Things go bad in a sequence of stomach-tightening developments and, soon, the unit gets a new specialist, Staff Sgt. William James (Jeremy Renner). A fearless, some say insane leader, James does not immediately click with his crew and this lack of faith and understanding in a conflict environment like Iraq intensifies their emotions and reactions.

With unrelenting tension, Bigelow reveals the men as they interact and perform the most delicate of military functions. The Hurt Locker, a colloquialism meaning a place where hurt and pain is unavoidable, is not a 'Danger UXB’-type nailbiter, where the tension is derived from 'Green wire or red wire?’ moments. It is an exploration of the personality traits of men who seek out those situations, and the heightened sense of ego and sense of self-worth they need to achieve their goals.

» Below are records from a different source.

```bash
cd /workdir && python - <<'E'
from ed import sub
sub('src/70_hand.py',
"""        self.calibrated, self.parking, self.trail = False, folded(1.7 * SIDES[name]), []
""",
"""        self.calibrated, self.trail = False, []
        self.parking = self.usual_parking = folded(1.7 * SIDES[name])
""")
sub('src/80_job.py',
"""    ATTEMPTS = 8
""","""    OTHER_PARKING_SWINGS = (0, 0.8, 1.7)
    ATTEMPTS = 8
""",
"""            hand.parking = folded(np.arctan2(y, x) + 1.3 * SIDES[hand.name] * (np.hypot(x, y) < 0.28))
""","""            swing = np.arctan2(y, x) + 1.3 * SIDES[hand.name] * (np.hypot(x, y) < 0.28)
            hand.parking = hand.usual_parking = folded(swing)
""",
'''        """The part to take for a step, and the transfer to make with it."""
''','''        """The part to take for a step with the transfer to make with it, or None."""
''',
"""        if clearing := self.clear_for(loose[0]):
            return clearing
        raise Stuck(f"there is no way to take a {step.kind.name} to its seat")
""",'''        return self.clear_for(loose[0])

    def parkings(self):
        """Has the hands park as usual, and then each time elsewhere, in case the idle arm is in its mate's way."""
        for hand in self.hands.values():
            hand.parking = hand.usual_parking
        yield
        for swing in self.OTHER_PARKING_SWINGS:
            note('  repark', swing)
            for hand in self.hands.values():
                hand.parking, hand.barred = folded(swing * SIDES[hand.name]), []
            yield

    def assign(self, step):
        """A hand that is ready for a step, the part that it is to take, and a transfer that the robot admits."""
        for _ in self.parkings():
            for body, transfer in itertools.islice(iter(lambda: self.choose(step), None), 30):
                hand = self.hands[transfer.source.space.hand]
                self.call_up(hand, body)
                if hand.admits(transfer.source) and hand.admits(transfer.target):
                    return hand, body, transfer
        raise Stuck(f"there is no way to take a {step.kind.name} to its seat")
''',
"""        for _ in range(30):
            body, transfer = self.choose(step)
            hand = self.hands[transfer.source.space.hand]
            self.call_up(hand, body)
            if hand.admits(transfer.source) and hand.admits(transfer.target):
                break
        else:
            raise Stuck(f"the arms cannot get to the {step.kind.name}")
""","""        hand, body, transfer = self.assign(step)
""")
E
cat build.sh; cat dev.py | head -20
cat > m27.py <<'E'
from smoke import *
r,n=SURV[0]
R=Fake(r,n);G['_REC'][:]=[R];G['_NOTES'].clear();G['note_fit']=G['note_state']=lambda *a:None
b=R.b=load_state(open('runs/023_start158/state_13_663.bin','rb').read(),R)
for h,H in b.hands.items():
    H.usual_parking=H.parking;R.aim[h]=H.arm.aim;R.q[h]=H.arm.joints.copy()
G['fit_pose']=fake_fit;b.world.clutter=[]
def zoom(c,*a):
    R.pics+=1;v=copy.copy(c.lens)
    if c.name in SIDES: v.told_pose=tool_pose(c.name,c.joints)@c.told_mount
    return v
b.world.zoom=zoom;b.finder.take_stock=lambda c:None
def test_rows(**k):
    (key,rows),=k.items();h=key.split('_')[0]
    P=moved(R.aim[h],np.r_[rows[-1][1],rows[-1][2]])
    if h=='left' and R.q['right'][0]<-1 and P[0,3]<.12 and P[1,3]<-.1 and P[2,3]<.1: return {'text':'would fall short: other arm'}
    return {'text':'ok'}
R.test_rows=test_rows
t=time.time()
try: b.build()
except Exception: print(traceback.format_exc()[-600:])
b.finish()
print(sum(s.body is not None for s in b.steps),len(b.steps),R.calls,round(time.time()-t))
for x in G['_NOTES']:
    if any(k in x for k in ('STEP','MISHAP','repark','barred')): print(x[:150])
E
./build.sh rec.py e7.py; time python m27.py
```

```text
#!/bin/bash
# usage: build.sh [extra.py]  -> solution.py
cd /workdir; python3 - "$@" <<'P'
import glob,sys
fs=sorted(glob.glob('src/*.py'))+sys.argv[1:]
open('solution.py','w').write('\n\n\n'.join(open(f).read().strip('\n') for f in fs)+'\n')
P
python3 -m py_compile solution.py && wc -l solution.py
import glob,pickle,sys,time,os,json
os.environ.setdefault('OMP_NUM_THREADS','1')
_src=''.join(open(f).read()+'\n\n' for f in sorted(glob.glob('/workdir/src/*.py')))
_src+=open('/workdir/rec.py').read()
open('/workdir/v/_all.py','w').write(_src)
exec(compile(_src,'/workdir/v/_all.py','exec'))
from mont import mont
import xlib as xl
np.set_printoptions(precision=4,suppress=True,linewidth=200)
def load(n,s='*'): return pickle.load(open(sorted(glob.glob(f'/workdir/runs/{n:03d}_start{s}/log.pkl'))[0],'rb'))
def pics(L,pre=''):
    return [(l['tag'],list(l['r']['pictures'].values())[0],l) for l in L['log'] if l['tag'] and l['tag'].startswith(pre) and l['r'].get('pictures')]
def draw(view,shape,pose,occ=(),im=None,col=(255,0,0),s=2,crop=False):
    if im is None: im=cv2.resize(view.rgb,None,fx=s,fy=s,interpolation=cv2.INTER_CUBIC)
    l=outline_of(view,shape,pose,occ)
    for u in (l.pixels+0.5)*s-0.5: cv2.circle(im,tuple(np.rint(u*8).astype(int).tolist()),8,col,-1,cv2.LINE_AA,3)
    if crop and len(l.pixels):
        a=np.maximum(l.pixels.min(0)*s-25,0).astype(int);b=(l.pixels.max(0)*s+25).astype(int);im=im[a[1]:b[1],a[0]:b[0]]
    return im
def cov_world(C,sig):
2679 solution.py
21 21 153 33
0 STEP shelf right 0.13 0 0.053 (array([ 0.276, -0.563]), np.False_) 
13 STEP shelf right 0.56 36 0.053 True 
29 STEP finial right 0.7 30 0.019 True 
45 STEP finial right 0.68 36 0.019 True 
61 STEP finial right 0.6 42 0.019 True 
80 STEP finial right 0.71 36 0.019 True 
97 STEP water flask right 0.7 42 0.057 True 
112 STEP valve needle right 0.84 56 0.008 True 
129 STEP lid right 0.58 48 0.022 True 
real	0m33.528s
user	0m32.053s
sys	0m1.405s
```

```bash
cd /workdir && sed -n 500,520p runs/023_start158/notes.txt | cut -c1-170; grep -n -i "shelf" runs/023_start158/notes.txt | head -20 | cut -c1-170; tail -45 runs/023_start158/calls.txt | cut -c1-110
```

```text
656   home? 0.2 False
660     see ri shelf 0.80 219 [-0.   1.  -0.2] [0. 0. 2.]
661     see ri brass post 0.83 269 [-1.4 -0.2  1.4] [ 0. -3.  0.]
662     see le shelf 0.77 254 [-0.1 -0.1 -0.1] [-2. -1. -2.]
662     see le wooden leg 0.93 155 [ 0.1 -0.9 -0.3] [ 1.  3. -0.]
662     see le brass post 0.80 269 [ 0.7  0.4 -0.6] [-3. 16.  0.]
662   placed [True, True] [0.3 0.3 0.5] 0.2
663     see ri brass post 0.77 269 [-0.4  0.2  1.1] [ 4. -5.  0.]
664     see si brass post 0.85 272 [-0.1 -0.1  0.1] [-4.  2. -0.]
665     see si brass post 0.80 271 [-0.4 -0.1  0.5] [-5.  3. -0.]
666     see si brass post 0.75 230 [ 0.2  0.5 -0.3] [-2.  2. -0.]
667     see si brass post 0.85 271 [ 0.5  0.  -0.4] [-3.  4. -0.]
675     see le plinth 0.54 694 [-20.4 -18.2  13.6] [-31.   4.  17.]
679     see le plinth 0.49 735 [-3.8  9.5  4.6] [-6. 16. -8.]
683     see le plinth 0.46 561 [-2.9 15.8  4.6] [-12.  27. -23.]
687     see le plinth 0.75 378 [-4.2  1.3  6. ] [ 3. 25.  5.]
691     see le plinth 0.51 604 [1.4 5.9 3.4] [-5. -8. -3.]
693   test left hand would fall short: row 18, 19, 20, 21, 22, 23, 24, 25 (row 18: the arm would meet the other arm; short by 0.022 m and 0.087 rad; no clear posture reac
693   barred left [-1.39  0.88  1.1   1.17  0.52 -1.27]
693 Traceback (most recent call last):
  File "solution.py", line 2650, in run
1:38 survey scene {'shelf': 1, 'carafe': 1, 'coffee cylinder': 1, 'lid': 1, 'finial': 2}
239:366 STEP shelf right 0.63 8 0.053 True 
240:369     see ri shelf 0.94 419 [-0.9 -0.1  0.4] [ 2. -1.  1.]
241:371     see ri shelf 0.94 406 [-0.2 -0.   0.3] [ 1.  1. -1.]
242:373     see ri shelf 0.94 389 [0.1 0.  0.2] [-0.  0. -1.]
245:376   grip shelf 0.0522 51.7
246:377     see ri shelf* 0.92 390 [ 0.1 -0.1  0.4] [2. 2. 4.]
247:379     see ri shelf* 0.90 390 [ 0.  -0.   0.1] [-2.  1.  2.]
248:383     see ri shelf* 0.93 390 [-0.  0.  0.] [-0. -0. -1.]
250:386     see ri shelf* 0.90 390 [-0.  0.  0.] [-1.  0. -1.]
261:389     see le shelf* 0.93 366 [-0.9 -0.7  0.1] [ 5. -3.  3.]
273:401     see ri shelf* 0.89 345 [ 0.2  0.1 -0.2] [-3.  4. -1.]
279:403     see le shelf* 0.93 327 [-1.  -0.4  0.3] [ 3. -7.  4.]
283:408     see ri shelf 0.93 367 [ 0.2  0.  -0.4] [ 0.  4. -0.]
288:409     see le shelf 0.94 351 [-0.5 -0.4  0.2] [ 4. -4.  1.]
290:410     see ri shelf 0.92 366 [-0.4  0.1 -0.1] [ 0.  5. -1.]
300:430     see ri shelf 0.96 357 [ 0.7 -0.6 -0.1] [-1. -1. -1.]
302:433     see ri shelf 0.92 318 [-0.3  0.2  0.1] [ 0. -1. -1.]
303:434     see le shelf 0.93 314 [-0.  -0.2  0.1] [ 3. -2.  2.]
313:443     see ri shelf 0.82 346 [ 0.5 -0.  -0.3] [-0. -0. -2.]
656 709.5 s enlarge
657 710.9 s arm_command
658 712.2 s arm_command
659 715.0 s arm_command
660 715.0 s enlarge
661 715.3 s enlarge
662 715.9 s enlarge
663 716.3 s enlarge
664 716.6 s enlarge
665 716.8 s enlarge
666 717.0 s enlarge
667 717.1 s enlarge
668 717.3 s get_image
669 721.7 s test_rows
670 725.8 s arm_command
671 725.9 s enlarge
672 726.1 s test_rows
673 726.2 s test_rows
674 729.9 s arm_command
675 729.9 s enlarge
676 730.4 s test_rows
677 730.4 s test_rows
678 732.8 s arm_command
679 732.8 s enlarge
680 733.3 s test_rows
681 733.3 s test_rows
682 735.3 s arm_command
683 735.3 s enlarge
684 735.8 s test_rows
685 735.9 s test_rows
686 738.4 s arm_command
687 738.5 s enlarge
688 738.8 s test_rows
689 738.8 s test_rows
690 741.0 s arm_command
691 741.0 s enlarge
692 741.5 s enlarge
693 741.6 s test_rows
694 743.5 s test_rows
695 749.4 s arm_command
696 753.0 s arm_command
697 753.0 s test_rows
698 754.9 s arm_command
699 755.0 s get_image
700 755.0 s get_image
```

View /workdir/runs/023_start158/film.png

To that end, Jeremy Renner as the unhinged James is a revelation. Renner first caught industry attention as the title character in David Jacobson’s Dahmer (2002); here he finds that razor-sharp focus that propels James forward, even though it detaches him from his men and ultimately, from the loved ones he enlisted to protect. Bigelow and her leading man define the other sacrifice that most fighting men have to make – their sense of what constitutes normality in the 'real world’.

Mackie, Geraghty and Christian Camargo all create strong characterisations as the men in the unit, but this is definitely Renner’s show. Star power is minimal – single scene cameos from Pearce, David Morse and an almost-unrecognisable Ralph Fiennes, are fleeting but impactful.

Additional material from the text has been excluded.